As cidades escolhidas pelos judeus para  se fixarem geralmente eram bem posicionadas geograficamente às margens dos rios, o que facilitava uma abertura comercial,  e o desenvolvimento agrícola. Depois que a população judaica cresceu quantitativa e qualitativamente, e passou a ocupar maior área e destaque na economia, na cultura e prosperou junto a outros povos da Europa Ocidental, os conflitos e os populares sentimentos anti-judaicos aumentaram na Ucrânia. Assim, muitos judeus emigraram para  a Europa Ocidental em busca de uma nova vida. Juntamente com a população ucraniana eslava, a Igreja liderou protestos e ridicularizou os cultos e ritos judaicos, profanando os livros sagrados e marginalizando a fé , a religiosidade e  proibindo as comunidades de realizarem suas orações ( mas o faziam as escondidas).
Nem mesmo os PROGROMS e a fundação de um "Estado" especificamente judaico,   para a ocupação do extremo leste da Rússia siberiana, ao norte da China, no rio Amur e ligada pela Transiberiana  até a República de Borobidjan ou Raión Yevrey  - Região dos judeus, 1932,  desmoralizou a perseverança  do povo eleito. A religião foi o alimento principal para essas almas durante todos as perseguições.
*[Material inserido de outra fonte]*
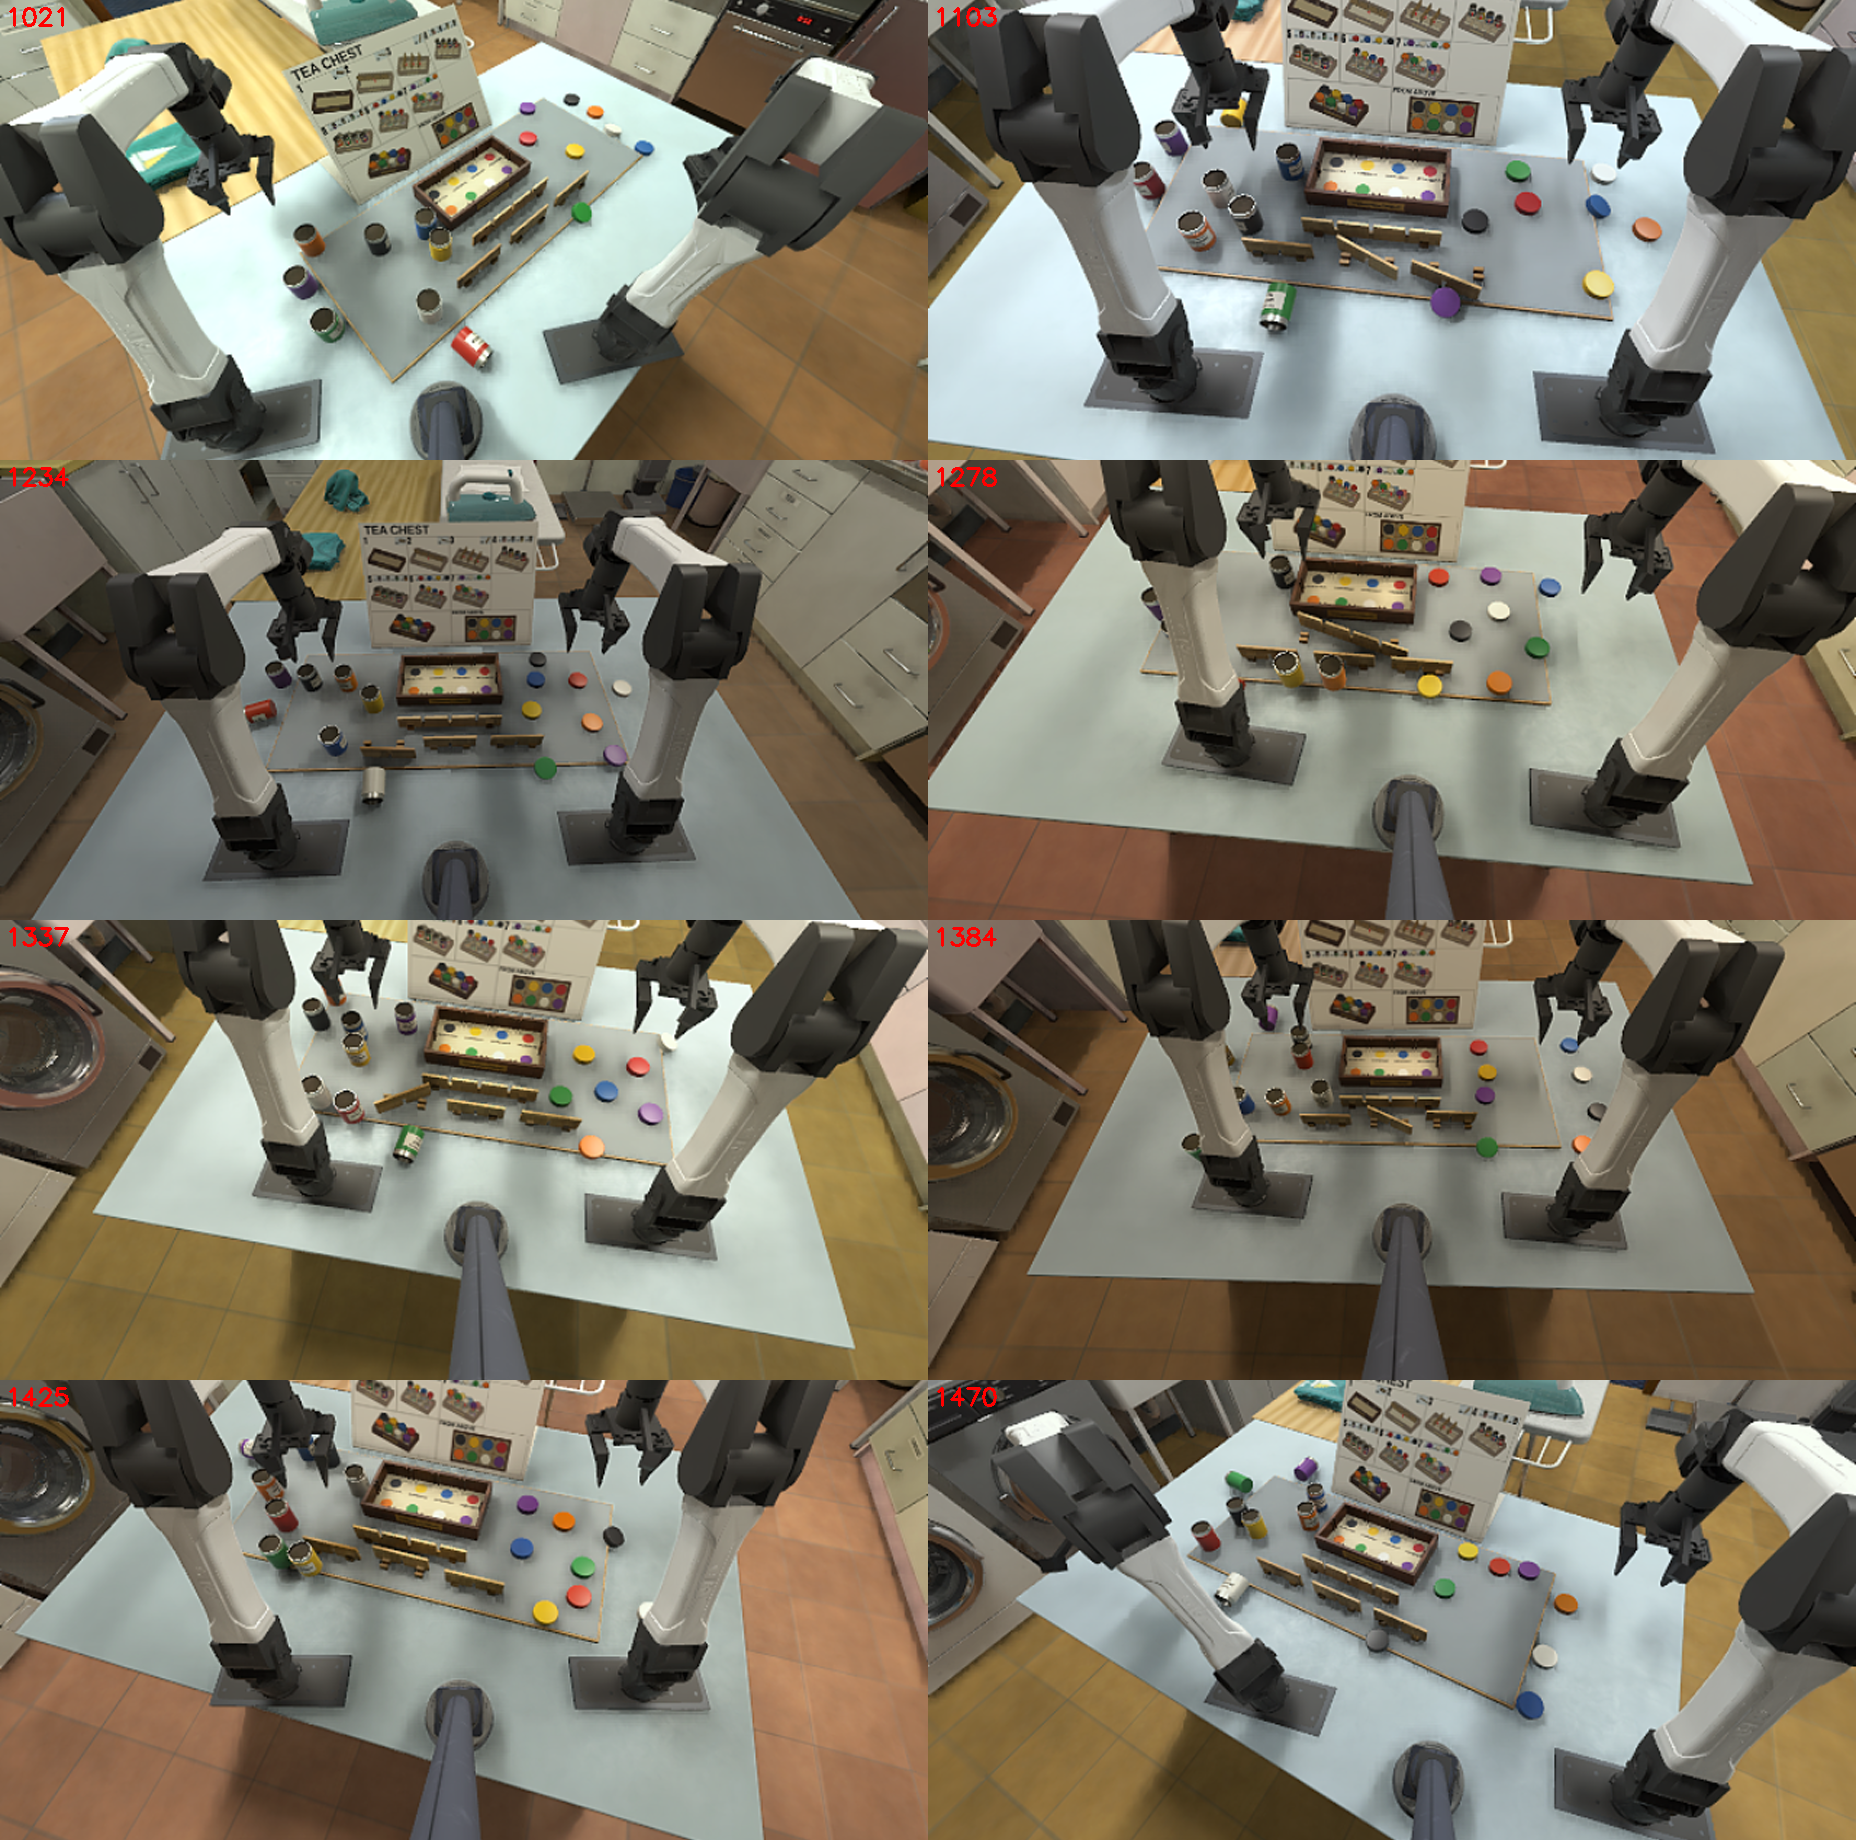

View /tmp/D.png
Durante a vigência do socialismo, a comunidade judaica ucraniana se tornou uma das mais pobres da Europa, no sentido cultural. A decadência  cultural e religiosa foi proposital: as lideranças judaicas se enfraqueceram, o que favoreceu a    cultura   e religião ortodoxa ucraniana ,  e humilhou os judeus ( Krome ievreiv ! - fora judeu! ). Essa humilhante discriminação era oficial,  e acontecia apenas em locais fechados,  ambientes isolados como clubes, restaurantes, hotéis, escolas e universidades. A antiga comunidade foi desfeita e cada judeu passou a morar em bairros diferentes, distantes e espalhados pelas 25 guberni ( províncias) da Ucrânia Socialista.
 Essa absurda discriminação criava, muitas vezes, situações tragicômicas. Por exemplo, no início do desenvolvimento industrial na Ucrânia  ( o que ocorreu na última década do século XIX ), um judeu poderia ser proprietário de uma siderurgia, mas não poderia ser um operário da mesma. Como se sabe, os judeus foram responsáveis pela  construção de  75% das estradas de ferro da Ucrânia e da Rússia ( KARPOV, 1983:68 );  poderiam ser donos dos mais importantes troncos ferroviários, mas não podiam empregar-se nas estradas de ferro e nem trabalhar como um simples  guarda - chaves.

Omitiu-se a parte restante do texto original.